How does one locate an object on the night sky? • By drawing imaginary patterns on the sky (the constellations) and then locating the object relative to the stars in the constellations. • By drawing an imaginary coordinate system on the sky, then specifying the objects coordinates.
Eighty-eight constellations cover the entire sky. • 6000 stars visible to unaided eye (only half are above the horizon). • 88 semi-rectangular groups of stars called constellations. • Some stars in the constellations are quite close while others are very far away.
We use angles to denote the positions and apparent sizes of objects in the sky.
Your hand at arm’s length is about 10 degrees wide Your thumb at arm’s length is about 2 degrees wide
Coordinates are Latitude = degrees North or South of the equator Longitude = degrees East or West of the “Prime meridian” Prime meridian is historically defined as longitude of the Royal Observatory in Greenwich, England
Sky coordinate system Introduce the ‘celestial sphere’ This is an imaginary sphere drawn in space with the earth at its center. We align the sphere with the Earth.
Coordinates are: Declination = degrees North or South of the equator. Right ascension = hours (or degrees) East of the “Vernal equinox”. Vernal equinox is defined as the position of the Sun on the first day of spring. Note it is a point on the sky, not the earth.
Precession • If you spin a top, its very hard to get it to spin exactly straight – usually it wobbles around in a circle • The spinning Earth wobbles in exactly the same way – this is called precession
Precession of the Earth Precession causes celestial coordinates to change slowly with time.
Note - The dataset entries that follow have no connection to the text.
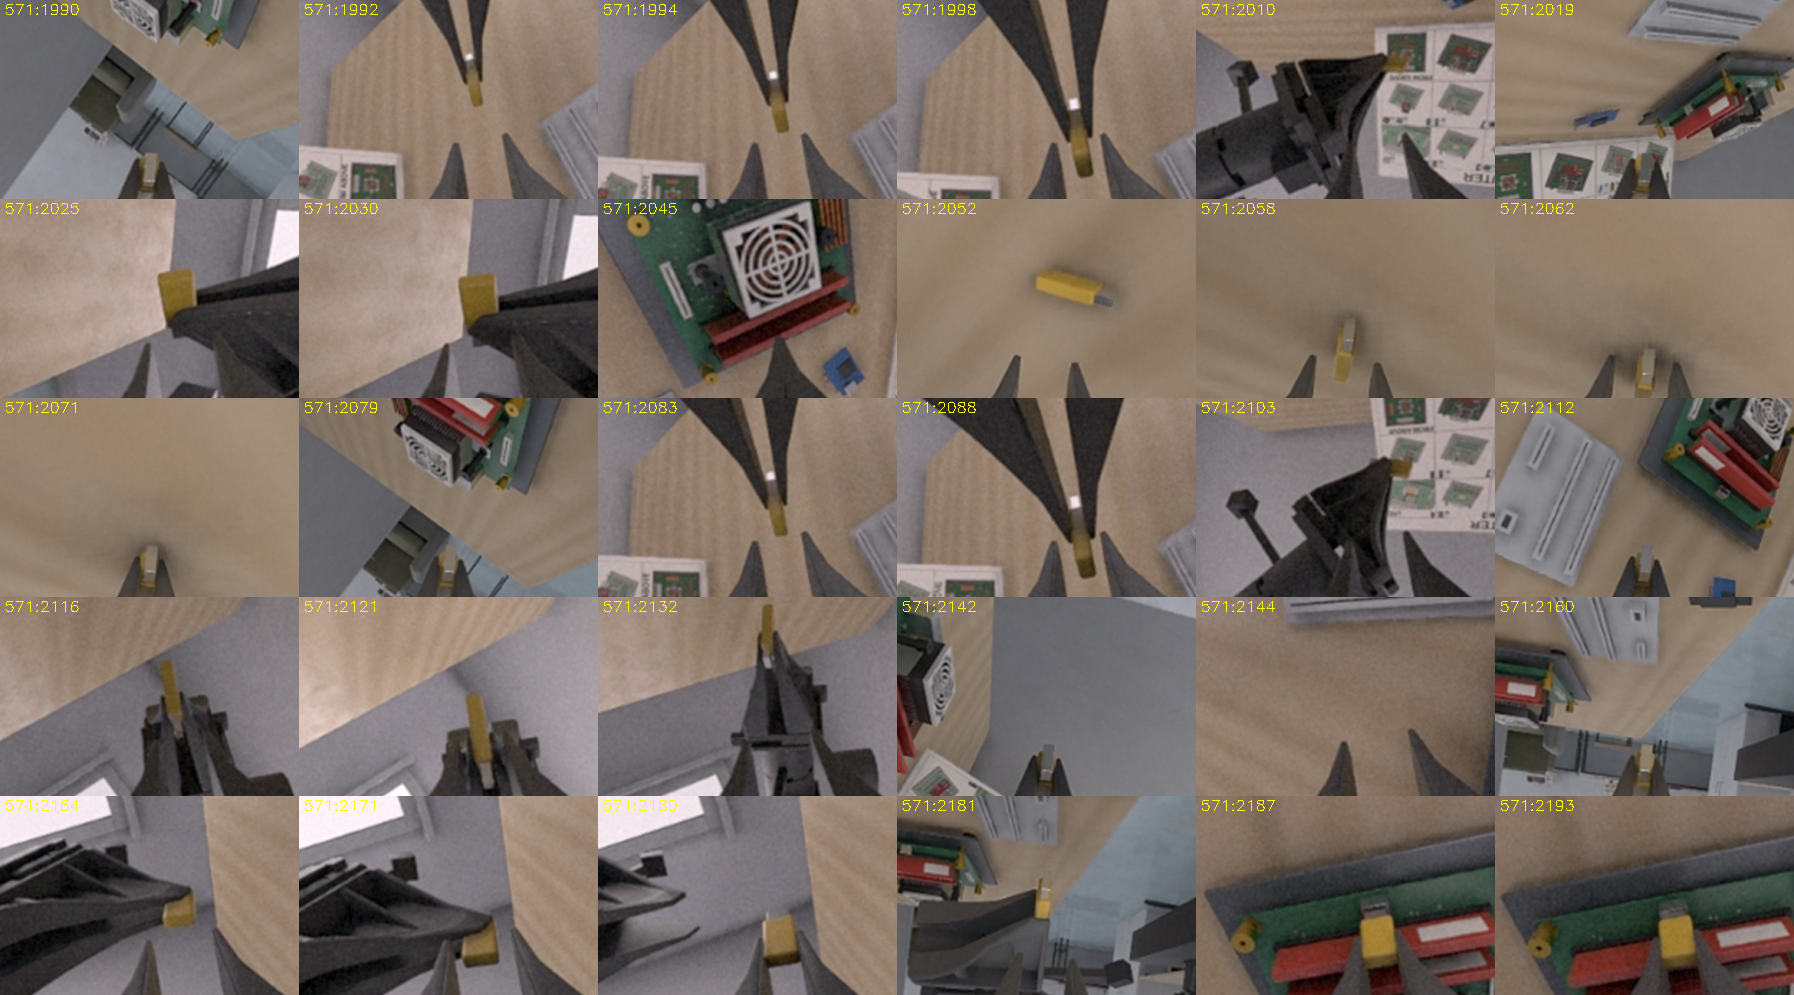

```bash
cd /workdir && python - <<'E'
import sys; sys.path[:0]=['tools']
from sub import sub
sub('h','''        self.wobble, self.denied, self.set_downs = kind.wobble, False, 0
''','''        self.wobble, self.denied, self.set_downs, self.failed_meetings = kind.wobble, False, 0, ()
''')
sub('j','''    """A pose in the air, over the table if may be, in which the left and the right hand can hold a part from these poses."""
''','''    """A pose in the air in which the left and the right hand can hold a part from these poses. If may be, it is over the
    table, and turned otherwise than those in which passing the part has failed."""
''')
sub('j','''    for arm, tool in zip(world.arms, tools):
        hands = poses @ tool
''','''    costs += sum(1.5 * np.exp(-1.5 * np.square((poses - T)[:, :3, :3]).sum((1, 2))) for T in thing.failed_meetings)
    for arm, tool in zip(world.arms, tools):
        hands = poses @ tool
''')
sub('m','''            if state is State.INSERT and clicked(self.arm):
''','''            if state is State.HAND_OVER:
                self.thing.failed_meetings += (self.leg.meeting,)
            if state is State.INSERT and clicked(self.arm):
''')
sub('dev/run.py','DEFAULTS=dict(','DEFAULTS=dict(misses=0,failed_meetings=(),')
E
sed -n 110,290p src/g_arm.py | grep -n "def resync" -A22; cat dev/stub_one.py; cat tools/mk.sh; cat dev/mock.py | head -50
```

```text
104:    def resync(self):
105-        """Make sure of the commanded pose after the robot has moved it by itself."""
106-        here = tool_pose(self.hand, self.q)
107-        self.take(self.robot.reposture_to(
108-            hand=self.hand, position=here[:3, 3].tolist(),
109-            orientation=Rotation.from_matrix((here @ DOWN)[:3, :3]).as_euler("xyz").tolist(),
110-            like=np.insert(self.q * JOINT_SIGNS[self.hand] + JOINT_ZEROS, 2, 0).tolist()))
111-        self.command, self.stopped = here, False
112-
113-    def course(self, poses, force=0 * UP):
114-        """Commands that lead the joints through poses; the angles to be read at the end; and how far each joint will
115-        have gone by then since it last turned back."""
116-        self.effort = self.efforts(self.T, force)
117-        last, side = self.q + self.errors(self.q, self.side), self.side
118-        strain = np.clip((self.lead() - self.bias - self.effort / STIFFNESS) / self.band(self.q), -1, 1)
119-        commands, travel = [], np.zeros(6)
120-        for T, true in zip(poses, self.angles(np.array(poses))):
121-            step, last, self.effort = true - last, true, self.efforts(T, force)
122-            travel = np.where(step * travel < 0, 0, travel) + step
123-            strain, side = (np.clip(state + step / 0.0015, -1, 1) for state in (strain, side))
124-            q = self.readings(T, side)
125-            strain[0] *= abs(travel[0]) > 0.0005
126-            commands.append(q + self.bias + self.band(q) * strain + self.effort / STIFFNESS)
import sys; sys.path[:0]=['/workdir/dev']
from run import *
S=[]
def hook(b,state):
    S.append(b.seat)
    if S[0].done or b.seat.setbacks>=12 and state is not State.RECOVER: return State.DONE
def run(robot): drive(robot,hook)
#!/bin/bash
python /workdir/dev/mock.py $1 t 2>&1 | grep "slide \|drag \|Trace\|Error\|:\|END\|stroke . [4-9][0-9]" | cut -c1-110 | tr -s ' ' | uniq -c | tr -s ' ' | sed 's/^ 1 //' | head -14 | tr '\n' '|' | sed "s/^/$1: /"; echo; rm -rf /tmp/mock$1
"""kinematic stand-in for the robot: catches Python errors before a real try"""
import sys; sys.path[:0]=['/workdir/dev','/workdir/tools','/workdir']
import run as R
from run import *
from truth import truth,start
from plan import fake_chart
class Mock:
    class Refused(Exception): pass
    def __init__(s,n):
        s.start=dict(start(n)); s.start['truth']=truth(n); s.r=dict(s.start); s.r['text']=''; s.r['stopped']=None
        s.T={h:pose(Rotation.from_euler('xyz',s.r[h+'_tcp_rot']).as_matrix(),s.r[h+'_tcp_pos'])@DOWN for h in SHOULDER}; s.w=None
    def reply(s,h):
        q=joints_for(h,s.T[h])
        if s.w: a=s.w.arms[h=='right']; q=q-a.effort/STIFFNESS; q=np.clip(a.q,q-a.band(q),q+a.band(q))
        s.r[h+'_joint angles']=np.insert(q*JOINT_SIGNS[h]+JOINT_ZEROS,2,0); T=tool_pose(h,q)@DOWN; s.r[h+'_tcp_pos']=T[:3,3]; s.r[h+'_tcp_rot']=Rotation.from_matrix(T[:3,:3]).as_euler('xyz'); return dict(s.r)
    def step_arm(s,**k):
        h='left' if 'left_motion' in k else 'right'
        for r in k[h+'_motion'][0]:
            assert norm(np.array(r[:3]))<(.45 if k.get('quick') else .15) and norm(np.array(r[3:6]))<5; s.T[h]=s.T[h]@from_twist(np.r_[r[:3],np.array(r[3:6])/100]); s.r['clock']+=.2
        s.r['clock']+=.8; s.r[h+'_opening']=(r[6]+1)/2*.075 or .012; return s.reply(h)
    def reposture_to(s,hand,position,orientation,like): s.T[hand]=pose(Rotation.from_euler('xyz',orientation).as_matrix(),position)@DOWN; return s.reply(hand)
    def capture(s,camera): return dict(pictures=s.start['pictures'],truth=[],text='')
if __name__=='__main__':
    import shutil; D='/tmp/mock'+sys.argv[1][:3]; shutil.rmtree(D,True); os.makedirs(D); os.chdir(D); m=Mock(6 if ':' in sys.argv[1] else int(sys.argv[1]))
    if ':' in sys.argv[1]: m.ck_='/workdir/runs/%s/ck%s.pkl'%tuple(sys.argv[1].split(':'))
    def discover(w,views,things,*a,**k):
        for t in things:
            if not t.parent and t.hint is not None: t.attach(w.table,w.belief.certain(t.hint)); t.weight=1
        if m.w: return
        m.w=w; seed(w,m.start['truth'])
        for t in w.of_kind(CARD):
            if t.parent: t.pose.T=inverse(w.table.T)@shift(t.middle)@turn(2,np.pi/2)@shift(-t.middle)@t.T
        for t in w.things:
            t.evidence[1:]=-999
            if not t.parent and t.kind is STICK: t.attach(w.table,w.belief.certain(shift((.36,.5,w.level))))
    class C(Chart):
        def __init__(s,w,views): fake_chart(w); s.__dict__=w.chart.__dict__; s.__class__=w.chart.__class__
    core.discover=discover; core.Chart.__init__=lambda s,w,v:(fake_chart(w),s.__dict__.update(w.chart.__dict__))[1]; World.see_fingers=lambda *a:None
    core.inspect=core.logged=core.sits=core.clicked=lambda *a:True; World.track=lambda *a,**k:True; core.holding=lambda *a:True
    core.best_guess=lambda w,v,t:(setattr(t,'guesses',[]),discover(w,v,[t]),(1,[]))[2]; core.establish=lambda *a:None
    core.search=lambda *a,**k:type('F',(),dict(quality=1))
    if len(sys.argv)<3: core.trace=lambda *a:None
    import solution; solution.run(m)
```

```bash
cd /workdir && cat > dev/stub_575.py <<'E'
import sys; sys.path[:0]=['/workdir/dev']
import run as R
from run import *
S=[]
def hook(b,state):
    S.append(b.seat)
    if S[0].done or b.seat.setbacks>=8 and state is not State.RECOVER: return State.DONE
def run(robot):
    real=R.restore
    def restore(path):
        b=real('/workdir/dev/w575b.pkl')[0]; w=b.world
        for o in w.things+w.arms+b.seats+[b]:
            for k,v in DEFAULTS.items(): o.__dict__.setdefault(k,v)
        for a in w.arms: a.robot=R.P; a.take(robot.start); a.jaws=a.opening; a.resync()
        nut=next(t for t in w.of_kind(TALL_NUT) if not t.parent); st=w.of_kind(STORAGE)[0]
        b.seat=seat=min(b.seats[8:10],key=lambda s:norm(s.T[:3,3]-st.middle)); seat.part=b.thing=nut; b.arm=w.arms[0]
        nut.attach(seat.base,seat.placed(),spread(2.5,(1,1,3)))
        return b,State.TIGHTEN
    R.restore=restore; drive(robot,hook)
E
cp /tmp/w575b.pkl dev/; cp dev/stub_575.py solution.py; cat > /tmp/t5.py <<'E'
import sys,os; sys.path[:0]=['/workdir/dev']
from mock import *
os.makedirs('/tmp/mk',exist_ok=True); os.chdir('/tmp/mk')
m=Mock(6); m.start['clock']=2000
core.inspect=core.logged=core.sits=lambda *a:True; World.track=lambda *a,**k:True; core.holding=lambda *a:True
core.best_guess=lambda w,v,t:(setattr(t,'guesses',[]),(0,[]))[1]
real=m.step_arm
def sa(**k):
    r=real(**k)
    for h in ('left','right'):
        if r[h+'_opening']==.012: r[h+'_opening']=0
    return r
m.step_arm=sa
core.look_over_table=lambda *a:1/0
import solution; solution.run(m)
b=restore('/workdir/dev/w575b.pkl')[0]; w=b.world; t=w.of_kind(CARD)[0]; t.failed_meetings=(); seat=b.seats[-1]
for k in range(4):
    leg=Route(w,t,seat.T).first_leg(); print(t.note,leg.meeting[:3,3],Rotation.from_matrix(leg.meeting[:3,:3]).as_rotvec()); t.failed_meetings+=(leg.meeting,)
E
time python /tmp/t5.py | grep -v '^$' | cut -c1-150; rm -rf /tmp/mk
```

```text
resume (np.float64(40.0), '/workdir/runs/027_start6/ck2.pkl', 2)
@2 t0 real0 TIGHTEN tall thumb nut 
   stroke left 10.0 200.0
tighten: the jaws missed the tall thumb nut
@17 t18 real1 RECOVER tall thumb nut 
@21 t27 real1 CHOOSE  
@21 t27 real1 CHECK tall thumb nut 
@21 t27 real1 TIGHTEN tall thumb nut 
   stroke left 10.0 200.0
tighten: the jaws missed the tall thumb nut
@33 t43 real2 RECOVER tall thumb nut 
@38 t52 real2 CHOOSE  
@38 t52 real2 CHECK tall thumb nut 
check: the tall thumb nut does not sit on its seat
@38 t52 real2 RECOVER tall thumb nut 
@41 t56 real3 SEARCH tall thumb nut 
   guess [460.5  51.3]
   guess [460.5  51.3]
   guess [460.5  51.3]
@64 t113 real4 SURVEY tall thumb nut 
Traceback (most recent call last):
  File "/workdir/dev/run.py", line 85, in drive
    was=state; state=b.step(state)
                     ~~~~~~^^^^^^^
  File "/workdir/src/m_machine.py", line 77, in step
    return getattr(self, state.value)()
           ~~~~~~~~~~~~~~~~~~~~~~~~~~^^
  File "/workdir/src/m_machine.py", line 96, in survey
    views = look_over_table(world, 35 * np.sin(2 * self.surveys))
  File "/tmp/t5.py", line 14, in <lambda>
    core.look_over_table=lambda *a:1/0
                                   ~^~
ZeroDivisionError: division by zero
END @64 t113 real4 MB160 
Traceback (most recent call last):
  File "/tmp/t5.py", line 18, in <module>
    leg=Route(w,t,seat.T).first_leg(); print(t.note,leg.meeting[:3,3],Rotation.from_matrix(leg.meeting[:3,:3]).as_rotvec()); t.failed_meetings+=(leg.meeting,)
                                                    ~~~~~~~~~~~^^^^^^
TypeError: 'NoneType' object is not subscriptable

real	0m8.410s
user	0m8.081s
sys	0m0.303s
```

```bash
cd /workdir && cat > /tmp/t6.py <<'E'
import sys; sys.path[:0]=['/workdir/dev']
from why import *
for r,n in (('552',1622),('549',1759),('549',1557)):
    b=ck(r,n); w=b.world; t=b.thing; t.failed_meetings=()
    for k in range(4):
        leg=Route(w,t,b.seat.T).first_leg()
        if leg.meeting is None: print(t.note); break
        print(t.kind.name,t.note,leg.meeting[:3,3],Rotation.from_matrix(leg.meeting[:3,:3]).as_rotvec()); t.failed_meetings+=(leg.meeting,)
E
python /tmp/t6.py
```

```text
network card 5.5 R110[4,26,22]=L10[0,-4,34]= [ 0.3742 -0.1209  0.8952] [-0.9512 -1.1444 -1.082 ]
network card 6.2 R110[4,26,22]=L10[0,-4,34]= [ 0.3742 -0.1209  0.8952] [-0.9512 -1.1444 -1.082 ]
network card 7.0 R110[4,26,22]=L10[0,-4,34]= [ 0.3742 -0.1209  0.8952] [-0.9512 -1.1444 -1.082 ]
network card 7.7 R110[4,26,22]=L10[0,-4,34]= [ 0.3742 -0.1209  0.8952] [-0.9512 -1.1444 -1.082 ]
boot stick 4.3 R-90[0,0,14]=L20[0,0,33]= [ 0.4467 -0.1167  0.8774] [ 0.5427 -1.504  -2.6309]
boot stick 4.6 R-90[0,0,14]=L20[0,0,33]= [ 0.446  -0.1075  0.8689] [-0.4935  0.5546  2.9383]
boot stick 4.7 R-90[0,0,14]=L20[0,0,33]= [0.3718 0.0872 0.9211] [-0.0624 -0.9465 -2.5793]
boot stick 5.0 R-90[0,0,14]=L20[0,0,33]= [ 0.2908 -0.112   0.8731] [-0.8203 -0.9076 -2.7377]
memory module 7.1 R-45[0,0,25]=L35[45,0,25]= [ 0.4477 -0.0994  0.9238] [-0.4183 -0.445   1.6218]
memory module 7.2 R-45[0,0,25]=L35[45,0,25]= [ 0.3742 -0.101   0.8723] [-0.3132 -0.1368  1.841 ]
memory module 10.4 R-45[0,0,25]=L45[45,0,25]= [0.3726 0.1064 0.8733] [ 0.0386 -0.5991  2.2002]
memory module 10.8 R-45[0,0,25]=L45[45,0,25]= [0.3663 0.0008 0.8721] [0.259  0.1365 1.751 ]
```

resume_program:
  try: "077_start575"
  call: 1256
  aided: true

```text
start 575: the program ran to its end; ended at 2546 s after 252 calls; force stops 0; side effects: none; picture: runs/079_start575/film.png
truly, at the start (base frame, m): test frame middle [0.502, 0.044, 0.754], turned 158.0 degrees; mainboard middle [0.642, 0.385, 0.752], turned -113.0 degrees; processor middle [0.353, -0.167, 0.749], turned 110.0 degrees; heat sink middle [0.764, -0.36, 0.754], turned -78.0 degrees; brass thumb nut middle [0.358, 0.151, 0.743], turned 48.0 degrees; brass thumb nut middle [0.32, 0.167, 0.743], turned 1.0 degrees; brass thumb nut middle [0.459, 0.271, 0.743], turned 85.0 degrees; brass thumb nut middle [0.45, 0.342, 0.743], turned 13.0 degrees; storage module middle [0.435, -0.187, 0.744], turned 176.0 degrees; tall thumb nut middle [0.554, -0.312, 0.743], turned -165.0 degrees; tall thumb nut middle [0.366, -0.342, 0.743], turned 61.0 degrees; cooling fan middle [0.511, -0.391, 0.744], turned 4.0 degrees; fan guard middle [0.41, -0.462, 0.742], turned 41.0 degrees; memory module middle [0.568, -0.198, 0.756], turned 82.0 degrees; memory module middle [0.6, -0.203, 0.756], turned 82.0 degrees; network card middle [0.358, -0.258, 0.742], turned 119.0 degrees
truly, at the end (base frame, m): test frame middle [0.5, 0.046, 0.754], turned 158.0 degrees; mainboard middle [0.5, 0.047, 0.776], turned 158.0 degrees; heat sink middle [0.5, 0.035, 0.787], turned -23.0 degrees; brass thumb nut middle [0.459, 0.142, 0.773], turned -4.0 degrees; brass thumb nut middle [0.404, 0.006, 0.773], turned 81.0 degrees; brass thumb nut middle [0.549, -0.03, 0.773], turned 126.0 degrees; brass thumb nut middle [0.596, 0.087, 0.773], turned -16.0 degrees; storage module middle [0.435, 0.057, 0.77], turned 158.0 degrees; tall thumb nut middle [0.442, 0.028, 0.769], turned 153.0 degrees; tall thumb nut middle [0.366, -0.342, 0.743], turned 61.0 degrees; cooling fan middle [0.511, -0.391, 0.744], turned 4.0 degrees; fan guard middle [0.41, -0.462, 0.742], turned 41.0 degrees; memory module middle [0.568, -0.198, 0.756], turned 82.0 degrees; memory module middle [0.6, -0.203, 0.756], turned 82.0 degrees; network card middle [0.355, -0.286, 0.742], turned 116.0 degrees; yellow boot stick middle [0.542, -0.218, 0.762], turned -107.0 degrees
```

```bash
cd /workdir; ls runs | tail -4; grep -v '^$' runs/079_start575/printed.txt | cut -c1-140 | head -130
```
When observing, one must have coordinates for the correct epoch.
Angular Measure for Small Angles 1º = 60 arcminutes = 60′ 1′ = 60 arcseconds = 60″ e.g., On January 1, 2004, the planet Saturn had an angular diameter of 19.7″ as viewed from Earth.
Coordinates • Right Ascension hours:minutes:seconds • There are 24 hours in 360°. • Declination degrees:arcminutes:arcsecond • 1º = 60′, 1′ = 60″ • Polaris: RA = 02h31m49s, Dec = 89°15′51″ (J2000) • Sirius: RA = 06:45:09, -16:42:58 (J2000) • Sirius lies in Southern hemisphere, but is visible from Iowa. • Stars visible from Iowa have Dec > 41.7° - 90° = -48.3°.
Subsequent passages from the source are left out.